Un tassello importante per garantire la massima tutela dei dati personali e sanitari sarà la formazione e l’aggiornamento continuo del personale dipendente, operatori sanitari e personale amministrativo, in particolare in ambito ospedaliero. Uno scudo per impedire la violazione al trattamento dei dati soprattutto se si considera che la maggior parte dello smarrimento o dei furti dei dati dipende dalle cosiddette talpe interne alla struttura. E così il Regolamento prevede che il trattamento dei dati con strumenti elettronici è consentito solo a incaricati dotati di credenziali di autenticazione con codice ad hoc e da una parola chiave conosciuta solo dallo stesso.
 
Fascicolo sanitario elettronico (Fse). È una delle punte di diamante per la raccolta di tutti i dati personali, sanitari, genetici e biometrici del paziente. E proprio per la sua importanza strategica deve essere protetto con sistemi di sicurezza.
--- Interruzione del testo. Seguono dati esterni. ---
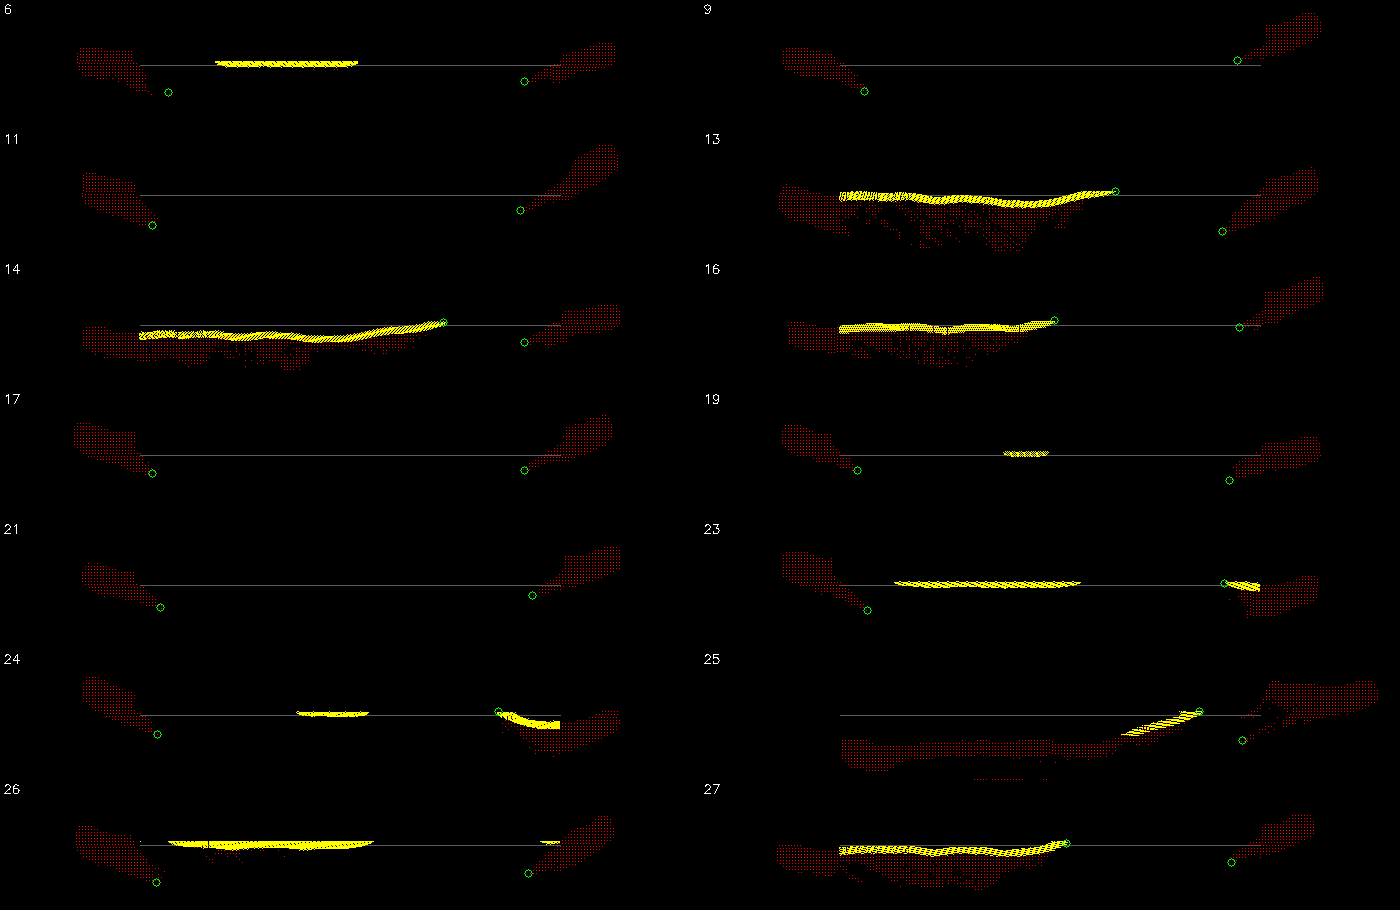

Le norme prevedono che ognuno potrà operare liberamente sul proprio Fse inserendo i dati che ritiene più opportuno, anche con autodichiarazioni relative al proprio stato di salute. Soprattutto, ognuno potrà cancellare, rettificare e anche oscurare i propri dati o una parte contenuti nel Fse e anche revocare il proprio consenso alla costituzione del Fse e all’inserimento e al trattamento dei dati. (Fonte: http://www.quotidianosanita.it)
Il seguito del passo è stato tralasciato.